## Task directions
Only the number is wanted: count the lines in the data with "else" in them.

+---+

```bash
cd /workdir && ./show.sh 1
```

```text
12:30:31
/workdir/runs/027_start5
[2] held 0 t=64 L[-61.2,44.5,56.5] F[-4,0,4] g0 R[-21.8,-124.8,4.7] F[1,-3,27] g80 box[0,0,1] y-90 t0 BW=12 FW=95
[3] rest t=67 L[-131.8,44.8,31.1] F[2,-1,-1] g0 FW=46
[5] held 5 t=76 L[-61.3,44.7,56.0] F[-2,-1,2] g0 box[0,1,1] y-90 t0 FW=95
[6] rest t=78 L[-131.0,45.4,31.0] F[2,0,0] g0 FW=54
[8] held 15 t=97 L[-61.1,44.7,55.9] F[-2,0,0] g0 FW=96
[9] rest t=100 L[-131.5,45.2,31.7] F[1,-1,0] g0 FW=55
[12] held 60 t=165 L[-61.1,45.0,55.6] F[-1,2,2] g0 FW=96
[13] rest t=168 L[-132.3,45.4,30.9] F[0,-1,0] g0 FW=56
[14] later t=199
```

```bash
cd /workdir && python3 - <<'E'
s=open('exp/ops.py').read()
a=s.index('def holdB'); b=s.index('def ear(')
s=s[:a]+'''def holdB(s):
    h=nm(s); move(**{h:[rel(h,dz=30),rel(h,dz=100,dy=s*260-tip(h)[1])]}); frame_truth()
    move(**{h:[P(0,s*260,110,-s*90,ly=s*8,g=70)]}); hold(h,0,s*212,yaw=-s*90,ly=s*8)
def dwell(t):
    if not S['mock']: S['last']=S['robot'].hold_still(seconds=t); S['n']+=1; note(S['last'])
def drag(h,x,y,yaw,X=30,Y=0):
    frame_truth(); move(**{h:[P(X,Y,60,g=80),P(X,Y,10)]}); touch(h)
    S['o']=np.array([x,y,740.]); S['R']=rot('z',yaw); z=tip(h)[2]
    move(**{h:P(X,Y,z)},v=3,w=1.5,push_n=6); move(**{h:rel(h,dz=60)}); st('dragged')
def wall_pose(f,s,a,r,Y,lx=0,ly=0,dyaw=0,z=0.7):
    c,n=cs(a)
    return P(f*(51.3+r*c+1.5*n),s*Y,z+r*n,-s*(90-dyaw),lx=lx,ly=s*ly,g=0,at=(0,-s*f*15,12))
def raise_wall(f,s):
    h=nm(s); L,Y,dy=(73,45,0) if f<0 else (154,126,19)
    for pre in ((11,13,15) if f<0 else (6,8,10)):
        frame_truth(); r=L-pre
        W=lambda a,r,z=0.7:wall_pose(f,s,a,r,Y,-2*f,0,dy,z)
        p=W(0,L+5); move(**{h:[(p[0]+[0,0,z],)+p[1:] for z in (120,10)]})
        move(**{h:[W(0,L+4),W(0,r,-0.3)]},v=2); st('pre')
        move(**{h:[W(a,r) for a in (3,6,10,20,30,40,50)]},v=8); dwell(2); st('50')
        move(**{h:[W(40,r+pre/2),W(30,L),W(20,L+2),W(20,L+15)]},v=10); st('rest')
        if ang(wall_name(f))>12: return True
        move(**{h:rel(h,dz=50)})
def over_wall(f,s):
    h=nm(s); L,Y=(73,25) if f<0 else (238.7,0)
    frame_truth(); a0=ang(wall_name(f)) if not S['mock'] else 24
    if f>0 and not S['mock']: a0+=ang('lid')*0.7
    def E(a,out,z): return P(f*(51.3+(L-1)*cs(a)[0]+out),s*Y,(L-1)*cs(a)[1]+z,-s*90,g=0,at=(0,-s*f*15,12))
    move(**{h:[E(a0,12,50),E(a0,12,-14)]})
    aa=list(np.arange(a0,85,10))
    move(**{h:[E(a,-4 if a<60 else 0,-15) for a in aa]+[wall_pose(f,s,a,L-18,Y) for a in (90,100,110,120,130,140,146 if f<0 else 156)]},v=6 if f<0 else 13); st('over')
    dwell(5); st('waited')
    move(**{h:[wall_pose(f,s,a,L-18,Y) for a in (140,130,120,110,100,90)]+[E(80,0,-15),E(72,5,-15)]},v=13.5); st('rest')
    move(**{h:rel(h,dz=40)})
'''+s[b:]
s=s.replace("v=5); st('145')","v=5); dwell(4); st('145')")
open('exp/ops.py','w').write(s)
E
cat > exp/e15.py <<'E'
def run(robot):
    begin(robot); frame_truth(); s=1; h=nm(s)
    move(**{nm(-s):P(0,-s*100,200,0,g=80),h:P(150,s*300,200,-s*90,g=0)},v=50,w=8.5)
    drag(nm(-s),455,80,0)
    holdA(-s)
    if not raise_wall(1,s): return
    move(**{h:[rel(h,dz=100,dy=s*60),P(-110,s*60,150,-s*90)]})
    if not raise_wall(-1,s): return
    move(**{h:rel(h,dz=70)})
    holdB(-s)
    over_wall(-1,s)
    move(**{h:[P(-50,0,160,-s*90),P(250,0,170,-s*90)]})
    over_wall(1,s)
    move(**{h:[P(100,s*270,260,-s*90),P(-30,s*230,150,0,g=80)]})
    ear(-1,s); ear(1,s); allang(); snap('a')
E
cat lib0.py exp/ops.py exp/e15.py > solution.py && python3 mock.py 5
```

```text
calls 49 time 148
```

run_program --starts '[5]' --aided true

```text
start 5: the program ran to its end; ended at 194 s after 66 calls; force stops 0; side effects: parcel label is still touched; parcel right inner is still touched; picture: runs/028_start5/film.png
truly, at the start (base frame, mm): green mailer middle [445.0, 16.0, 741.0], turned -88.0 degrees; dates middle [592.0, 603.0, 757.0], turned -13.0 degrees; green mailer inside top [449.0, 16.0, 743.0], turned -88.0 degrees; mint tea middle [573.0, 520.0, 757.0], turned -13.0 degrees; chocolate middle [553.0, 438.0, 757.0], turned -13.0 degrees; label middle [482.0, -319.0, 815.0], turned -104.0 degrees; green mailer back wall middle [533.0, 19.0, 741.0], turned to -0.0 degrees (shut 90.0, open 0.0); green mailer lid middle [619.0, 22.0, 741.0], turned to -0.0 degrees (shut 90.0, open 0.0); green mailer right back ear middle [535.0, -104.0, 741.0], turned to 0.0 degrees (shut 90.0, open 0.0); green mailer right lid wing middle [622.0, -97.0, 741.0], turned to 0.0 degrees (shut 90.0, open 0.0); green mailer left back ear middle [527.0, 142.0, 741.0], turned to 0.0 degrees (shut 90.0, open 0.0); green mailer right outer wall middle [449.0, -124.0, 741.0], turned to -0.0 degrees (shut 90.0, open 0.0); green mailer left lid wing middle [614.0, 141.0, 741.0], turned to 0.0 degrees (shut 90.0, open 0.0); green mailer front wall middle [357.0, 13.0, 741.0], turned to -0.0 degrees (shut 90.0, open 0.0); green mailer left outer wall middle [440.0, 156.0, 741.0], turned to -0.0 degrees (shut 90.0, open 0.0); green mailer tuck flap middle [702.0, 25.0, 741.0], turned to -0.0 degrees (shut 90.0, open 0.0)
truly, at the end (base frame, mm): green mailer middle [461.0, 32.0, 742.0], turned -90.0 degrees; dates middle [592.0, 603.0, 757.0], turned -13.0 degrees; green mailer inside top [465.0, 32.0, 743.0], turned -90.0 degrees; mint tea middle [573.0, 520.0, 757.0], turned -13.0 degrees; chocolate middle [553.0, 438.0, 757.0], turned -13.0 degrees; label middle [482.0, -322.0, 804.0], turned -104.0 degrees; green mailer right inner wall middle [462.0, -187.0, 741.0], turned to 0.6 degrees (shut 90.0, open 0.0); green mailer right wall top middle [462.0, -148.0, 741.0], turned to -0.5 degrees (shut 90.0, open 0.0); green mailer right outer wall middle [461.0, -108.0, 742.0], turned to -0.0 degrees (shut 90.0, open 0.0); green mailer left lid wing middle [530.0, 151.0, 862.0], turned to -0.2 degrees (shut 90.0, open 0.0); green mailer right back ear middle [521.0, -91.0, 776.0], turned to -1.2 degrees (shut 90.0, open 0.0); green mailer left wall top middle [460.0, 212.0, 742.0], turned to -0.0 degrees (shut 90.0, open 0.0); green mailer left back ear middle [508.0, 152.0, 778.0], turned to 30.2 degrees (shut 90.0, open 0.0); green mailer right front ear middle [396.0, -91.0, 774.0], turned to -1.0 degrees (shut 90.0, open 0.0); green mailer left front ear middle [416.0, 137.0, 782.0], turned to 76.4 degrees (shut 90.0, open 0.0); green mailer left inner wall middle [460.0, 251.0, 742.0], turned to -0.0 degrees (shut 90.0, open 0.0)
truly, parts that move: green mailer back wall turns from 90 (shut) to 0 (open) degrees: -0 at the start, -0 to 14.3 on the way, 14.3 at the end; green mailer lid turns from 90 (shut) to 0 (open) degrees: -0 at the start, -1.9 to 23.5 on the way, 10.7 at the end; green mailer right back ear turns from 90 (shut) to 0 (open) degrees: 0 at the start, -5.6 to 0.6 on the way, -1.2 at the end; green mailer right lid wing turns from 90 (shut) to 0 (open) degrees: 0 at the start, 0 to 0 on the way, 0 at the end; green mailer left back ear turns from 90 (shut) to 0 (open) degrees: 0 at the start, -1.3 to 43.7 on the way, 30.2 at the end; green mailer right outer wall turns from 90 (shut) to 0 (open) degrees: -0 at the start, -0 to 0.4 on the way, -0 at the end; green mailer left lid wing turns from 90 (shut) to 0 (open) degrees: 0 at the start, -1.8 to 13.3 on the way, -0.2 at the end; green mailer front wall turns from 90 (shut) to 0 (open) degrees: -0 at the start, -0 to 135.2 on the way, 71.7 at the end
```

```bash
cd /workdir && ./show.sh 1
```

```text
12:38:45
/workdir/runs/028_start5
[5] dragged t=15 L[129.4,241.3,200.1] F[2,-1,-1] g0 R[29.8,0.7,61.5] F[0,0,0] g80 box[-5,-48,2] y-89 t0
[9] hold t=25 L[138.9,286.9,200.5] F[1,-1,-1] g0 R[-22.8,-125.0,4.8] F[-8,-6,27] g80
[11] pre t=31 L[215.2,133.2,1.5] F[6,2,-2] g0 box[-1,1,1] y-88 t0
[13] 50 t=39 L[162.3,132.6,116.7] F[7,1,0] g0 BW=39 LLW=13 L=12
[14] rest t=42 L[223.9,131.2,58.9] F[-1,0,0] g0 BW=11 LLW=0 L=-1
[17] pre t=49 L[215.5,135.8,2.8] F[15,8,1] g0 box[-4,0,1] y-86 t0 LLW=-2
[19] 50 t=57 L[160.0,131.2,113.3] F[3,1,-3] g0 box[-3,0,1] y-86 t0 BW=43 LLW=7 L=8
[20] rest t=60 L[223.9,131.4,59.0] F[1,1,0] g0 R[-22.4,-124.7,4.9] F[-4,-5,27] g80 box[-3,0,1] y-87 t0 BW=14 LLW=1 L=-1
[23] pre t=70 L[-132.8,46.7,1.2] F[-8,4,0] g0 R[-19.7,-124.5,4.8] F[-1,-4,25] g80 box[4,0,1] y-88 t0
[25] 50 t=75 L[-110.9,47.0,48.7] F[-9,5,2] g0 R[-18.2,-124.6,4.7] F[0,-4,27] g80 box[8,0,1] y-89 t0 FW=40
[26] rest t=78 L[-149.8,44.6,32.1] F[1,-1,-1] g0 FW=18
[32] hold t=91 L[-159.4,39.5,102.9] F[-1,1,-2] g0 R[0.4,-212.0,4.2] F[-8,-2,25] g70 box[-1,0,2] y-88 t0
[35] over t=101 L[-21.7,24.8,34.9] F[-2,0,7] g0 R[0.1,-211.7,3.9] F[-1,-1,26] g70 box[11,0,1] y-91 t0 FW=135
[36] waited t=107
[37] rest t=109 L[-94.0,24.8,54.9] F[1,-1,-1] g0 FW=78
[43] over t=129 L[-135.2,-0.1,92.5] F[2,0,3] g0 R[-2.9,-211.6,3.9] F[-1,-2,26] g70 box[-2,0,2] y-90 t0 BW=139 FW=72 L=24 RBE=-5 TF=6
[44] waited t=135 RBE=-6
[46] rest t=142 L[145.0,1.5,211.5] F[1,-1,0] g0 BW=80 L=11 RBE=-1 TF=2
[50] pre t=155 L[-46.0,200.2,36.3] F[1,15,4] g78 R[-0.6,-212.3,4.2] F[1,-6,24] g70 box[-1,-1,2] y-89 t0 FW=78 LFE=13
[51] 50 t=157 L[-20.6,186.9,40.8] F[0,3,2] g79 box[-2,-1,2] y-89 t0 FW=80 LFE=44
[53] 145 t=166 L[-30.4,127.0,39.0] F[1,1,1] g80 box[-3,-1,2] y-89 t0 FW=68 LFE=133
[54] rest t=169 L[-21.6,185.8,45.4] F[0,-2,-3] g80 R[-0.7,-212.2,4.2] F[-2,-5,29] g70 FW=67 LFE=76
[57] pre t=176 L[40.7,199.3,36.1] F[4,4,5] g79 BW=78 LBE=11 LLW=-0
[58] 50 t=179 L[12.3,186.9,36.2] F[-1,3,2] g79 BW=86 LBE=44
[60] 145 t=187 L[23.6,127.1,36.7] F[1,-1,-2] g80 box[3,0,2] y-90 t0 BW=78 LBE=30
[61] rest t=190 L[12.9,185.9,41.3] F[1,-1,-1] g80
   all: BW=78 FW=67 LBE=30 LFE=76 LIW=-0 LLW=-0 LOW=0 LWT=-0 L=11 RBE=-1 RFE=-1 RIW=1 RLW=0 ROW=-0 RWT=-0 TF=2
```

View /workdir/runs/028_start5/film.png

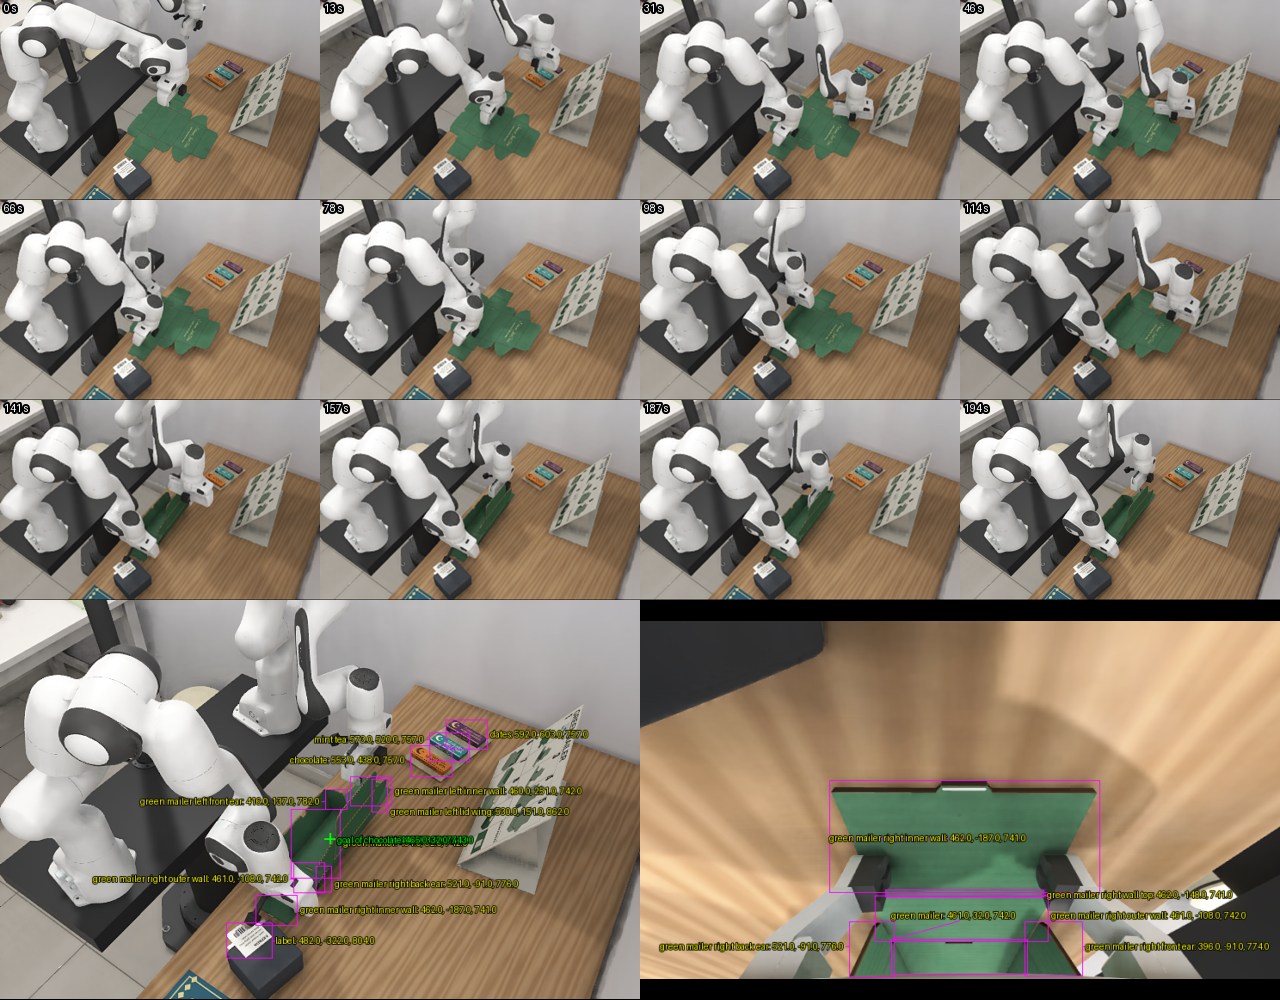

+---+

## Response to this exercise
5